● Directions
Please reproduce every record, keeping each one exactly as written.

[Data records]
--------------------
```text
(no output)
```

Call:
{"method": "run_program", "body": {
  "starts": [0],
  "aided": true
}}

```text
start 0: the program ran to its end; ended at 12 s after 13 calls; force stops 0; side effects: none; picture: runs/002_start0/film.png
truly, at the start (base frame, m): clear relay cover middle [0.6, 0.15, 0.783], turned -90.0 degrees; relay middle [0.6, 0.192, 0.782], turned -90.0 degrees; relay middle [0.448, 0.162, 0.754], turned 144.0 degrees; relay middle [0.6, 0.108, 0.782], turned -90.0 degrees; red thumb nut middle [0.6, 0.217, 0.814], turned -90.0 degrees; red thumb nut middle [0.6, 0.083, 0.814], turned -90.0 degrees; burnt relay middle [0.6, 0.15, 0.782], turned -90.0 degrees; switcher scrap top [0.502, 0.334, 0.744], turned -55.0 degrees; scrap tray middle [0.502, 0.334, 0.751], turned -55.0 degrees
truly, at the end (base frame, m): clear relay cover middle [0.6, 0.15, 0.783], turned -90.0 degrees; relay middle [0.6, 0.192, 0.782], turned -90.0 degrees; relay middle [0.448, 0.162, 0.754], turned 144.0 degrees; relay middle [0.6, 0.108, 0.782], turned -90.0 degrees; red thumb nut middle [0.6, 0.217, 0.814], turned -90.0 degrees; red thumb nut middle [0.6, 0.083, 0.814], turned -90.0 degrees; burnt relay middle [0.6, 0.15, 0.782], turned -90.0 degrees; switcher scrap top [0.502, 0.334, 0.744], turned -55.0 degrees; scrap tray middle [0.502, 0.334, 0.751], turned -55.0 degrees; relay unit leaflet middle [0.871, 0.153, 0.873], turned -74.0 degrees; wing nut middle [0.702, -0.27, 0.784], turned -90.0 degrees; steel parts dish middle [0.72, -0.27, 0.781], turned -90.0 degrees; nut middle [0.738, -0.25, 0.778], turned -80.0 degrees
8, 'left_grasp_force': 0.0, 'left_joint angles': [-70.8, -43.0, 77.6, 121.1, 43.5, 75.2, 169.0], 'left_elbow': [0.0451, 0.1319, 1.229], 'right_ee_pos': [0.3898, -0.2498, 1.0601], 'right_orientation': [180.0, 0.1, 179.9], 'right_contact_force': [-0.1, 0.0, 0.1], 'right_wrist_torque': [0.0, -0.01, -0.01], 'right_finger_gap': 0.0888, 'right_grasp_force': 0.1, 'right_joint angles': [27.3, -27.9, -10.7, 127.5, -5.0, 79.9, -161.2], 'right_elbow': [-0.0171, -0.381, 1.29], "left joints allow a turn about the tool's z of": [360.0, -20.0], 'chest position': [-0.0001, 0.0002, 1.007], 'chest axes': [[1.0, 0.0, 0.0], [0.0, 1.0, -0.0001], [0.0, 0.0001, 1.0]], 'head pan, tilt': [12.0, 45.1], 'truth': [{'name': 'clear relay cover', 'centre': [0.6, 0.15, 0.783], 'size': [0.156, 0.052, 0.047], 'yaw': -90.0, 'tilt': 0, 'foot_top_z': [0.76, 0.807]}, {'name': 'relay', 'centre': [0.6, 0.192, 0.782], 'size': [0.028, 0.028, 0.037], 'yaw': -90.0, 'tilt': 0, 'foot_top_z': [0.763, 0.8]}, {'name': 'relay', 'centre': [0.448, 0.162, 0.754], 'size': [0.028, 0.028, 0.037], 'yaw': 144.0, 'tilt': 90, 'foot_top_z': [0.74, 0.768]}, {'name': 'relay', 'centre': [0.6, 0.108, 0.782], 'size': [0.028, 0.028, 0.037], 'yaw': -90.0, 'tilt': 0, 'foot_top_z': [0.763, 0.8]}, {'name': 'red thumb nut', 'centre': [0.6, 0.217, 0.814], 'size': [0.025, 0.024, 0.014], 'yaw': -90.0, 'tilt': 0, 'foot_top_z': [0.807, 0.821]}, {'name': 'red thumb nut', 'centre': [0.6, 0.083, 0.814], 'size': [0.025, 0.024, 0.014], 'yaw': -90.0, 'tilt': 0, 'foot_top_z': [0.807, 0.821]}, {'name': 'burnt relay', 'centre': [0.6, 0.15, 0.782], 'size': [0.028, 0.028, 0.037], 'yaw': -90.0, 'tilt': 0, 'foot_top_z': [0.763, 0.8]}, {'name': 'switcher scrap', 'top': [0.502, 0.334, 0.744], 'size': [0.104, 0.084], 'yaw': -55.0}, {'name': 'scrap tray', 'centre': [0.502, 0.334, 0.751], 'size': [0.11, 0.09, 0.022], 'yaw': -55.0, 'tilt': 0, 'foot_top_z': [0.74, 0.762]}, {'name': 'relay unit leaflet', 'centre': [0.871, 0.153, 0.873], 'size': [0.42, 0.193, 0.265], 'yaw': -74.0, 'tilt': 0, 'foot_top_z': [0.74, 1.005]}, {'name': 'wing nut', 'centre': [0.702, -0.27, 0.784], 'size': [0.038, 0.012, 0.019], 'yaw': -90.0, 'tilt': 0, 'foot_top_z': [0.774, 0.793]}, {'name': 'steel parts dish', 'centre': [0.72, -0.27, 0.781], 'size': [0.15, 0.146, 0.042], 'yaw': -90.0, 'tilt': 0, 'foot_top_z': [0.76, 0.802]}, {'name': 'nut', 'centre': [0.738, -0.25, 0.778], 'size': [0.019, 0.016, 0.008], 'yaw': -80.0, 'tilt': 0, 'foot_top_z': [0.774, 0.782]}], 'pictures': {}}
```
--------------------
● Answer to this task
```text
(no output)
```

Call:
{"method": "run_program", "body": {
  "starts": [0],
  "aided": true
}}

```text
start 0: the program ran to its end; ended at 12 s after 13 calls; force stops 0; side effects: none; picture: runs/002_start0/film.png
truly, at the start (base frame, m): clear relay cover middle [0.6, 0.15, 0.783], turned -90.0 degrees; relay middle [0.6, 0.192, 0.782], turned -90.0 degrees; relay middle [0.448, 0.162, 0.754], turned 144.0 degrees; relay middle [0.6, 0.108, 0.782], turned -90.0 degrees; red thumb nut middle [0.6, 0.217, 0.814], turned -90.0 degrees; red thumb nut middle [0.6, 0.083, 0.814], turned -90.0 degrees; burnt relay middle [0.6, 0.15, 0.782], turned -90.0 degrees; switcher scrap top [0.502, 0.334, 0.744], turned -55.0 degrees; scrap tray middle [0.502, 0.334, 0.751], turned -55.0 degrees
truly, at the end (base frame, m): clear relay cover middle [0.6, 0.15, 0.783], turned -90.0 degrees; relay middle [0.6, 0.192, 0.782], turned -90.0 degrees; relay middle [0.448, 0.162, 0.754], turned 144.0 degrees; relay middle [0.6, 0.108, 0.782], turned -90.0 degrees; red thumb nut middle [0.6, 0.217, 0.814], turned -90.0 degrees; red thumb nut middle [0.6, 0.083, 0.814], turned -90.0 degrees; burnt relay middle [0.6, 0.15, 0.782], turned -90.0 degrees; switcher scrap top [0.502, 0.334, 0.744], turned -55.0 degrees; scrap tray middle [0.502, 0.334, 0.751], turned -55.0 degrees; relay unit leaflet middle [0.871, 0.153, 0.873], turned -74.0 degrees; wing nut middle [0.702, -0.27, 0.784], turned -90.0 degrees; steel parts dish middle [0.72, -0.27, 0.781], turned -90.0 degrees; nut middle [0.738, -0.25, 0.778], turned -80.0 degrees
8, 'left_grasp_force': 0.0, 'left_joint angles': [-70.8, -43.0, 77.6, 121.1, 43.5, 75.2, 169.0], 'left_elbow': [0.0451, 0.1319, 1.229], 'right_ee_pos': [0.3898, -0.2498, 1.0601], 'right_orientation': [180.0, 0.1, 179.9], 'right_contact_force': [-0.1, 0.0, 0.1], 'right_wrist_torque': [0.0, -0.01, -0.01], 'right_finger_gap': 0.0888, 'right_grasp_force': 0.1, 'right_joint angles': [27.3, -27.9, -10.7, 127.5, -5.0, 79.9, -161.2], 'right_elbow': [-0.0171, -0.381, 1.29], "left joints allow a turn about the tool's z of": [360.0, -20.0], 'chest position': [-0.0001, 0.0002, 1.007], 'chest axes': [[1.0, 0.0, 0.0], [0.0, 1.0, -0.0001], [0.0, 0.0001, 1.0]], 'head pan, tilt': [12.0, 45.1], 'truth': [{'name': 'clear relay cover', 'centre': [0.6, 0.15, 0.783], 'size': [0.156, 0.052, 0.047], 'yaw': -90.0, 'tilt': 0, 'foot_top_z': [0.76, 0.807]}, {'name': 'relay', 'centre': [0.6, 0.192, 0.782], 'size': [0.028, 0.028, 0.037], 'yaw': -90.0, 'tilt': 0, 'foot_top_z': [0.763, 0.8]}, {'name': 'relay', 'centre': [0.448, 0.162, 0.754], 'size': [0.028, 0.028, 0.037], 'yaw': 144.0, 'tilt': 90, 'foot_top_z': [0.74, 0.768]}, {'name': 'relay', 'centre': [0.6, 0.108, 0.782], 'size': [0.028, 0.028, 0.037], 'yaw': -90.0, 'tilt': 0, 'foot_top_z': [0.763, 0.8]}, {'name': 'red thumb nut', 'centre': [0.6, 0.217, 0.814], 'size': [0.025, 0.024, 0.014], 'yaw': -90.0, 'tilt': 0, 'foot_top_z': [0.807, 0.821]}, {'name': 'red thumb nut', 'centre': [0.6, 0.083, 0.814], 'size': [0.025, 0.024, 0.014], 'yaw': -90.0, 'tilt': 0, 'foot_top_z': [0.807, 0.821]}, {'name': 'burnt relay', 'centre': [0.6, 0.15, 0.782], 'size': [0.028, 0.028, 0.037], 'yaw': -90.0, 'tilt': 0, 'foot_top_z': [0.763, 0.8]}, {'name': 'switcher scrap', 'top': [0.502, 0.334, 0.744], 'size': [0.104, 0.084], 'yaw': -55.0}, {'name': 'scrap tray', 'centre': [0.502, 0.334, 0.751], 'size': [0.11, 0.09, 0.022], 'yaw': -55.0, 'tilt': 0, 'foot_top_z': [0.74, 0.762]}, {'name': 'relay unit leaflet', 'centre': [0.871, 0.153, 0.873], 'size': [0.42, 0.193, 0.265], 'yaw': -74.0, 'tilt': 0, 'foot_top_z': [0.74, 1.005]}, {'name': 'wing nut', 'centre': [0.702, -0.27, 0.784], 'size': [0.038, 0.012, 0.019], 'yaw': -90.0, 'tilt': 0, 'foot_top_z': [0.774, 0.793]}, {'name': 'steel parts dish', 'centre': [0.72, -0.27, 0.781], 'size': [0.15, 0.146, 0.042], 'yaw': -90.0, 'tilt': 0, 'foot_top_z': [0.76, 0.802]}, {'name': 'nut', 'centre': [0.738, -0.25, 0.778], 'size': [0.019, 0.016, 0.008], 'yaw': -80.0, 'tilt': 0, 'foot_top_z': [0.774, 0.782]}], 'pictures': {}}
```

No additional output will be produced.